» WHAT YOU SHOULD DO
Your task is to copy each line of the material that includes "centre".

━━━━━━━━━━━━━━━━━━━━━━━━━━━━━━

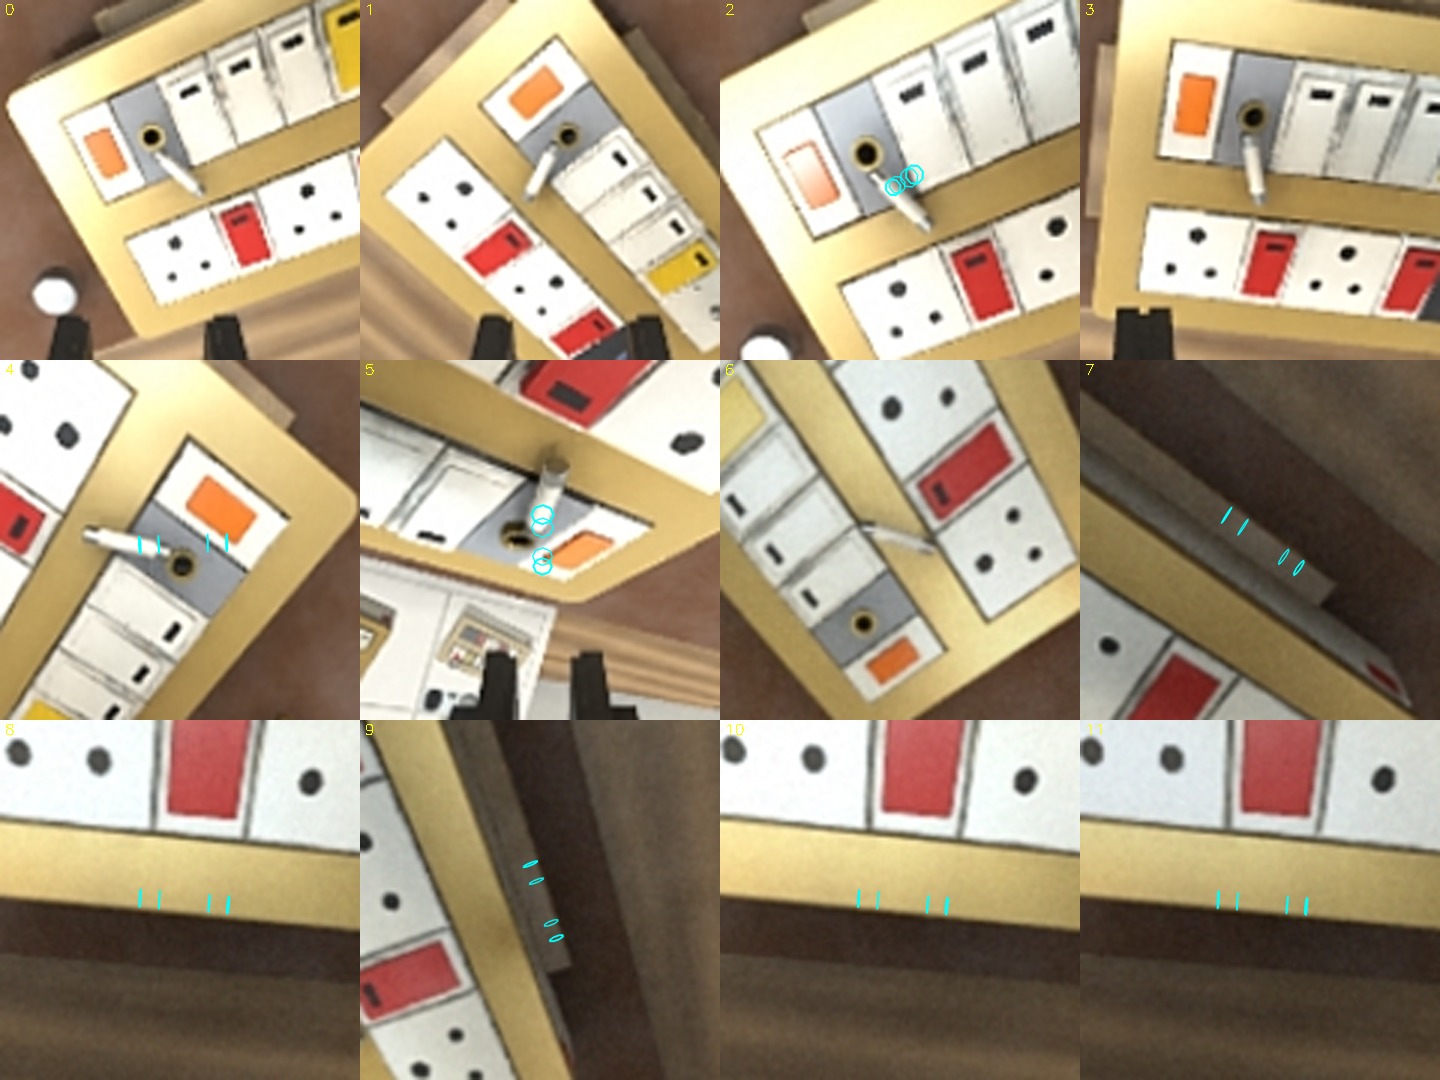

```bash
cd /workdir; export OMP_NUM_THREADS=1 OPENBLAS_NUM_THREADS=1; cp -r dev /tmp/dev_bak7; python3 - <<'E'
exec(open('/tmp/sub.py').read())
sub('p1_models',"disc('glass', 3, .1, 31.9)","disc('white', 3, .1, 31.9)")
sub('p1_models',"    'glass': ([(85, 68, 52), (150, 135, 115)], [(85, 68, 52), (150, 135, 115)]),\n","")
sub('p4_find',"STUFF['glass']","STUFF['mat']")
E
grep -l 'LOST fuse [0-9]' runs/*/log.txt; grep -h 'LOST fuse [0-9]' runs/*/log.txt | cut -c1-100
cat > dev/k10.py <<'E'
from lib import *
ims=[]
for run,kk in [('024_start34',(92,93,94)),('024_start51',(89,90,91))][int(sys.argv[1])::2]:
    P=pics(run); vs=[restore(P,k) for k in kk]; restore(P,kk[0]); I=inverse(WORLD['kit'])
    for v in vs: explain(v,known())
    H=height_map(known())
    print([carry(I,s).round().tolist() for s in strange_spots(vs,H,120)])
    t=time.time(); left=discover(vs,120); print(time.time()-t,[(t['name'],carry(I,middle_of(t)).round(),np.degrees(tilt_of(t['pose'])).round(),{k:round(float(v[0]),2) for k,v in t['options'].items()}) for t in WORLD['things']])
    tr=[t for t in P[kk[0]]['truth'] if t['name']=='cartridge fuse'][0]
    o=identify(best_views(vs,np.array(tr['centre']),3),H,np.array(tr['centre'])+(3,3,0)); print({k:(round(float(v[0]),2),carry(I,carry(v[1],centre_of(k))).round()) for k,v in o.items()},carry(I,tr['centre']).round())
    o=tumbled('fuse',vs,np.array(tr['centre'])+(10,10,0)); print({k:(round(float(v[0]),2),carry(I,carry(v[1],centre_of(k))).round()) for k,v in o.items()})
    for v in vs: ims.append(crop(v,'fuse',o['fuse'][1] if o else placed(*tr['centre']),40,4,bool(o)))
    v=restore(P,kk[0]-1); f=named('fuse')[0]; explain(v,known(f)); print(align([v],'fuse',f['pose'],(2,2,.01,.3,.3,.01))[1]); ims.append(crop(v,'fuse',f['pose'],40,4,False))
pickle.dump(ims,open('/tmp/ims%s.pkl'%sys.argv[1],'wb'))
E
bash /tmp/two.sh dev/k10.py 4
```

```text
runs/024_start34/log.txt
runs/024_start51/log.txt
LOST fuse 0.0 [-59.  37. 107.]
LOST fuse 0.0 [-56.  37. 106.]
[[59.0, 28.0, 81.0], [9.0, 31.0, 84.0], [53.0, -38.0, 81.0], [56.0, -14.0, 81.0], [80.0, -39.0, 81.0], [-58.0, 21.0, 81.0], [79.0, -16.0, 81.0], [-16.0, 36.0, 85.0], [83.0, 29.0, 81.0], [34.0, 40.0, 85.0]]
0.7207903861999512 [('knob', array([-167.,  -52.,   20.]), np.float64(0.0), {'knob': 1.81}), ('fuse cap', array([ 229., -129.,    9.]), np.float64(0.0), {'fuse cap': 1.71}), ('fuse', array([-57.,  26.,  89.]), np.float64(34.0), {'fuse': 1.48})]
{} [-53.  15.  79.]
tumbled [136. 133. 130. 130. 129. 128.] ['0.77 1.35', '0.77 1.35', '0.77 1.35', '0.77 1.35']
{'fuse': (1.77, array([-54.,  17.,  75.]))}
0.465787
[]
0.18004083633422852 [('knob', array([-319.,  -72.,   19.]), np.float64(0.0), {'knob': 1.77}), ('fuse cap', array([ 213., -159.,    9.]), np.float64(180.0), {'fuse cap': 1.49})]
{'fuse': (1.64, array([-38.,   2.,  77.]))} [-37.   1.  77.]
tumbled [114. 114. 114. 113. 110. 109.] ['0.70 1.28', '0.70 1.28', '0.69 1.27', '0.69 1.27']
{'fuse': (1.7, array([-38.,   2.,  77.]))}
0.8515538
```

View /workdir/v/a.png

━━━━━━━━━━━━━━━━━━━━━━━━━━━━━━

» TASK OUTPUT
    o=identify(best_views(vs,np.array(tr['centre']),3),H,np.array(tr['centre'])+(3,3,0)); print({k:(round(float(v[0]),2),carry(I,carry(v[1],centre_of(k))).round()) for k,v in o.items()},carry(I,tr['centre']).round())
    o=tumbled('fuse',vs,np.array(tr['centre'])+(10,10,0)); print({k:(round(float(v[0]),2),carry(I,carry(v[1],centre_of(k))).round()) for k,v in o.items()})
    for v in vs: ims.append(crop(v,'fuse',o['fuse'][1] if o else placed(*tr['centre']),40,4,bool(o)))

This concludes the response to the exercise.